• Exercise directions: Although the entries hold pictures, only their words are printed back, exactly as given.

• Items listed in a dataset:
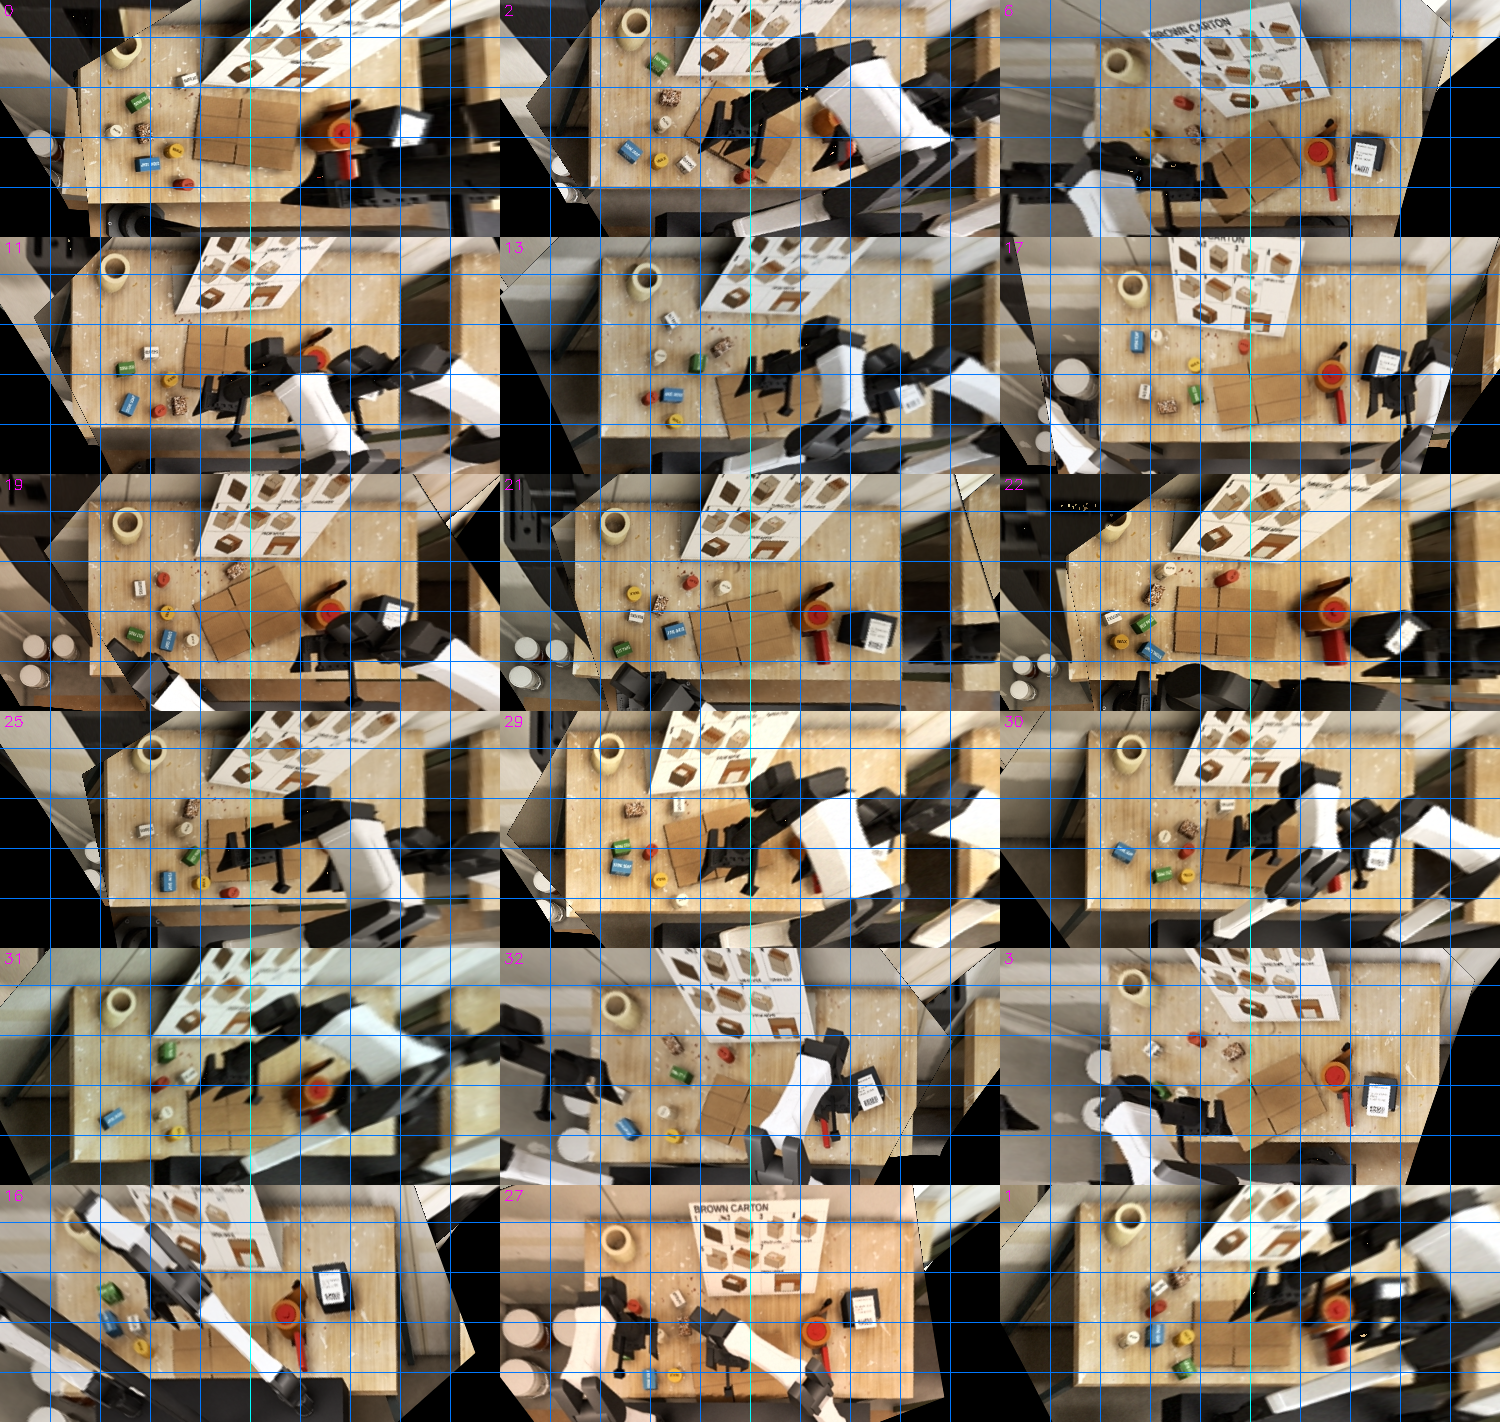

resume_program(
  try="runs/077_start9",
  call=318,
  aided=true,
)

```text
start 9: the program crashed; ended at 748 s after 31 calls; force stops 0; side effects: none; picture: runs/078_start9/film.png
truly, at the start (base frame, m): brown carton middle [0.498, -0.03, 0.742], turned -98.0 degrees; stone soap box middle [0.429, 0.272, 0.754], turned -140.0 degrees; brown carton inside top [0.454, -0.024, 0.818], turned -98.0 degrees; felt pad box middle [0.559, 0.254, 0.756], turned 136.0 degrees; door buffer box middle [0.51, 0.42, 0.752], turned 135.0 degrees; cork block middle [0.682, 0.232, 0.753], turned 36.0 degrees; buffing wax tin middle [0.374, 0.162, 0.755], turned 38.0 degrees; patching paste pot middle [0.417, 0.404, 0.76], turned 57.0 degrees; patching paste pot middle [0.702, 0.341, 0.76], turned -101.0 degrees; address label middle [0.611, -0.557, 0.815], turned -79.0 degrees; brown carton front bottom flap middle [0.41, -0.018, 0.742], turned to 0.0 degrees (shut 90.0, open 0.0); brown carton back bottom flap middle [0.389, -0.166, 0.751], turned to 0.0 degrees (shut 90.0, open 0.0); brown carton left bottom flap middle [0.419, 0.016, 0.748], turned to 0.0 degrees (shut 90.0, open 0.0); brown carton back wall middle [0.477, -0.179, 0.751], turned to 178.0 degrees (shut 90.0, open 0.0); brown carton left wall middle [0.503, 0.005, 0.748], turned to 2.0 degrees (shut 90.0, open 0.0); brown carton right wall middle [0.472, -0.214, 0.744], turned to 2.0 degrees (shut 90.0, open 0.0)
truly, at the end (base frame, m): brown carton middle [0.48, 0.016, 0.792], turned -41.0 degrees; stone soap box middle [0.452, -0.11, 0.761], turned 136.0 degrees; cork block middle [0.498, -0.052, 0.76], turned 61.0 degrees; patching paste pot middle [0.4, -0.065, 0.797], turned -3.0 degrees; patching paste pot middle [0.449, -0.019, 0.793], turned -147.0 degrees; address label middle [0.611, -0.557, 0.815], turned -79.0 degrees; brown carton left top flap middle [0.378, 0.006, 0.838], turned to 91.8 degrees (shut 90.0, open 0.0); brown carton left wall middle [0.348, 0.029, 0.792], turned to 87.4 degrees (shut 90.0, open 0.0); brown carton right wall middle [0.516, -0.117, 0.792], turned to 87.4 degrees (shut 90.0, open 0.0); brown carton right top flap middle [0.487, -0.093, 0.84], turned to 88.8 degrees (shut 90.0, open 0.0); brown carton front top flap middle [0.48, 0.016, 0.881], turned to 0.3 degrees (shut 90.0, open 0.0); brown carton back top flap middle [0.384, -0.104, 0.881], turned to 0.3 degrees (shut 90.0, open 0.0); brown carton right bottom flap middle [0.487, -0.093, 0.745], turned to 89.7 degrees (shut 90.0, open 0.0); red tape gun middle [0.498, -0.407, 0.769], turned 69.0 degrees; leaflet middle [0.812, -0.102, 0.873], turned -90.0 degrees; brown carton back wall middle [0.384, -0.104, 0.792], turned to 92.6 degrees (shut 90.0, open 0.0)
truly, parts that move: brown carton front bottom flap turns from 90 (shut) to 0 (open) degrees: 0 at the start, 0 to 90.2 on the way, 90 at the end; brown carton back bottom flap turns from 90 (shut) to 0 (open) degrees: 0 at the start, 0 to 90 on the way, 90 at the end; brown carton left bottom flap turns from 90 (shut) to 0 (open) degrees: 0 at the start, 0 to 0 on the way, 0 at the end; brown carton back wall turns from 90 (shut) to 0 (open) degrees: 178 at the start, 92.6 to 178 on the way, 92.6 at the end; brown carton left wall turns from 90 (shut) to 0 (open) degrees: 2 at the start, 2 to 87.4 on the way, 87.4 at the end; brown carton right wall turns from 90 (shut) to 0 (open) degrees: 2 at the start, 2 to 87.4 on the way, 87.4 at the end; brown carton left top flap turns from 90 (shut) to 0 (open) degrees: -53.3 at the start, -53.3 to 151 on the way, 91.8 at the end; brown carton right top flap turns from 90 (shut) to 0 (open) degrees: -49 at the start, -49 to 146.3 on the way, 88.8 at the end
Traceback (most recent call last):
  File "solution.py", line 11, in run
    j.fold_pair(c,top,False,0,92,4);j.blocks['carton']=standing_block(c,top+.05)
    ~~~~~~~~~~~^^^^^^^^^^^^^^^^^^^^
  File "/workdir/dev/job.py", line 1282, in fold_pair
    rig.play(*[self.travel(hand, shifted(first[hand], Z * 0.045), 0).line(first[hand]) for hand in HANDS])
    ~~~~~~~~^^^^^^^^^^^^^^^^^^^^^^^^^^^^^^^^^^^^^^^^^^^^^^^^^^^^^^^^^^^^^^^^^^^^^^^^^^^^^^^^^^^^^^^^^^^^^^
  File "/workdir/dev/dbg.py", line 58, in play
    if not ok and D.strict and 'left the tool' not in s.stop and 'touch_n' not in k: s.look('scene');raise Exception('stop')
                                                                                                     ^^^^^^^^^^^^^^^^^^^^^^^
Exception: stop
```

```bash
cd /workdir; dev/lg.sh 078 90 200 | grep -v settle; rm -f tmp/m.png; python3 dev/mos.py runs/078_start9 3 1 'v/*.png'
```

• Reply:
resume_program(
  try="runs/077_start9",
  call=318,
  aided=true,
)

```text
start 9: the program crashed; ended at 748 s after 31 calls; force stops 0; side effects: none; picture: runs/078_start9/film.png
truly, at the start (base frame, m): brown carton middle [0.498, -0.03, 0.742], turned -98.0 degrees; stone soap box middle [0.429, 0.272, 0.754], turned -140.0 degrees; brown carton inside top [0.454, -0.024, 0.818], turned -98.0 degrees; felt pad box middle [0.559, 0.254, 0.756], turned 136.0 degrees; door buffer box middle [0.51, 0.42, 0.752], turned 135.0 degrees; cork block middle [0.682, 0.232, 0.753], turned 36.0 degrees; buffing wax tin middle [0.374, 0.162, 0.755], turned 38.0 degrees; patching paste pot middle [0.417, 0.404, 0.76], turned 57.0 degrees; patching paste pot middle [0.702, 0.341, 0.76], turned -101.0 degrees; address label middle [0.611, -0.557, 0.815], turned -79.0 degrees; brown carton front bottom flap middle [0.41, -0.018, 0.742], turned to 0.0 degrees (shut 90.0, open 0.0); brown carton back bottom flap middle [0.389, -0.166, 0.751], turned to 0.0 degrees (shut 90.0, open 0.0); brown carton left bottom flap middle [0.419, 0.016, 0.748], turned to 0.0 degrees (shut 90.0, open 0.0); brown carton back wall middle [0.477, -0.179, 0.751], turned to 178.0 degrees (shut 90.0, open 0.0); brown carton left wall middle [0.503, 0.005, 0.748], turned to 2.0 degrees (shut 90.0, open 0.0); brown carton right wall middle [0.472, -0.214, 0.744], turned to 2.0 degrees (shut 90.0, open 0.0)
truly, at the end (base frame, m): brown carton middle [0.48, 0.016, 0.792], turned -41.0 degrees; stone soap box middle [0.452, -0.11, 0.761], turned 136.0 degrees; cork block middle [0.498, -0.052, 0.76], turned 61.0 degrees; patching paste pot middle [0.4, -0.065, 0.797], turned -3.0 degrees; patching paste pot middle [0.449, -0.019, 0.793], turned -147.0 degrees; address label middle [0.611, -0.557, 0.815], turned -79.0 degrees; brown carton left top flap middle [0.378, 0.006, 0.838], turned to 91.8 degrees (shut 90.0, open 0.0); brown carton left wall middle [0.348, 0.029, 0.792], turned to 87.4 degrees (shut 90.0, open 0.0); brown carton right wall middle [0.516, -0.117, 0.792], turned to 87.4 degrees (shut 90.0, open 0.0); brown carton right top flap middle [0.487, -0.093, 0.84], turned to 88.8 degrees (shut 90.0, open 0.0); brown carton front top flap middle [0.48, 0.016, 0.881], turned to 0.3 degrees (shut 90.0, open 0.0); brown carton back top flap middle [0.384, -0.104, 0.881], turned to 0.3 degrees (shut 90.0, open 0.0); brown carton right bottom flap middle [0.487, -0.093, 0.745], turned to 89.7 degrees (shut 90.0, open 0.0); red tape gun middle [0.498, -0.407, 0.769], turned 69.0 degrees; leaflet middle [0.812, -0.102, 0.873], turned -90.0 degrees; brown carton back wall middle [0.384, -0.104, 0.792], turned to 92.6 degrees (shut 90.0, open 0.0)
truly, parts that move: brown carton front bottom flap turns from 90 (shut) to 0 (open) degrees: 0 at the start, 0 to 90.2 on the way, 90 at the end; brown carton back bottom flap turns from 90 (shut) to 0 (open) degrees: 0 at the start, 0 to 90 on the way, 90 at the end; brown carton left bottom flap turns from 90 (shut) to 0 (open) degrees: 0 at the start, 0 to 0 on the way, 0 at the end; brown carton back wall turns from 90 (shut) to 0 (open) degrees: 178 at the start, 92.6 to 178 on the way, 92.6 at the end; brown carton left wall turns from 90 (shut) to 0 (open) degrees: 2 at the start, 2 to 87.4 on the way, 87.4 at the end; brown carton right wall turns from 90 (shut) to 0 (open) degrees: 2 at the start, 2 to 87.4 on the way, 87.4 at the end; brown carton left top flap turns from 90 (shut) to 0 (open) degrees: -53.3 at the start, -53.3 to 151 on the way, 91.8 at the end; brown carton right top flap turns from 90 (shut) to 0 (open) degrees: -49 at the start, -49 to 146.3 on the way, 88.8 at the end
Traceback (most recent call last):
  File "solution.py", line 11, in run
    j.fold_pair(c,top,False,0,92,4);j.blocks['carton']=standing_block(c,top+.05)
    ~~~~~~~~~~~^^^^^^^^^^^^^^^^^^^^
  File "/workdir/dev/job.py", line 1282, in fold_pair
    rig.play(*[self.travel(hand, shifted(first[hand], Z * 0.045), 0).line(first[hand]) for hand in HANDS])
    ~~~~~~~~^^^^^^^^^^^^^^^^^^^^^^^^^^^^^^^^^^^^^^^^^^^^^^^^^^^^^^^^^^^^^^^^^^^^^^^^^^^^^^^^^^^^^^^^^^^^^^
  File "/workdir/dev/dbg.py", line 58, in play
    if not ok and D.strict and 'left the tool' not in s.stop and 'touch_n' not in k: s.look('scene');raise Exception('stop')
                                                                                                     ^^^^^^^^^^^^^^^^^^^^^^^
Exception: stop
```

```bash
cd /workdir; dev/lg.sh 078 90 200 | grep -v settle; rm -f tmp/m.png; python3 dev/mos.py runs/078_start9 3 1 'v/*.png'
```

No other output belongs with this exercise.